Friday, January 24, 2014

The Two Minds of Robert Gates

At the end of his remarkable memoir on his time as Secretary of Defense, Bob Gates poses a question for himself:
Treated better for longer than almost anyone in a senior position I could remember during the eight presidencies in which I served, why did I feel I was constantly at war with everybody, as I have detailed in these pages? Why was I so often so angry? Why did I so dislike being back in government and in Washington?
--Gates, Robert M (2014-01-14). Duty: Memoirs of a Secretary at War (Kindle Locations 10314-10317). Knopf Doubleday Publishing Group. Kindle Edition. 

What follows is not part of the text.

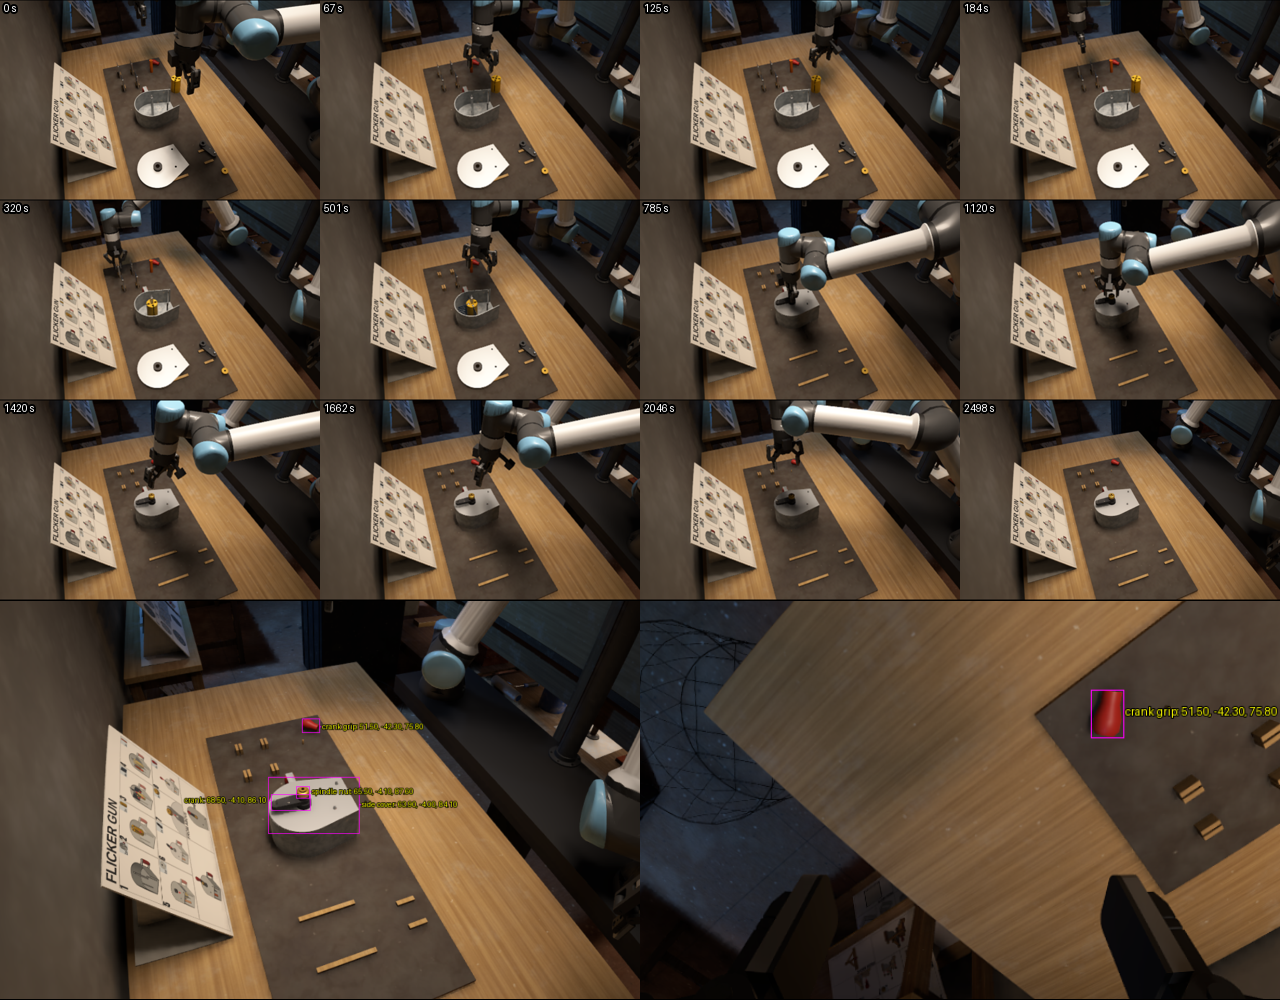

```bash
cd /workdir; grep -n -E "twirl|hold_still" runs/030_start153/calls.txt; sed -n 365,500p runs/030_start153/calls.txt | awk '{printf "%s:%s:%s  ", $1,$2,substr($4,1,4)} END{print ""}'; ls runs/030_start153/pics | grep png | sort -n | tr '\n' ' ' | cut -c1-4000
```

Gates offers his own answer: "It was because, despite everyone being 'nice,' getting anything of consequence done was so damnably difficult even in the midst of two wars."  Fair enough, although I can offer him a consolation: however "damnably difficult" these encounters may have been to live through, still the recounting of them is precisely what makes his memoir so fascinating.  Yet, while I don't reject his own analysis, I think I can offer a further explanation: I think one reason he found it all so "damnably difficult" is that he was constantly at war with himself.

Review the evidence.  On any soundbyte divide between hawks and doves, Gates counts as a hawk.   He thought it important to "stay the course" (ugh) in both Afghanistan and Iraq: he felt certain that we had a constructive role to play in rebuilding each country (which we, one might add, had played so great a role in destroying in the first place).  He admires and largely trusts the military leadership.  And presses more than once his view that both  that both Bush and Obama got the big decisions right.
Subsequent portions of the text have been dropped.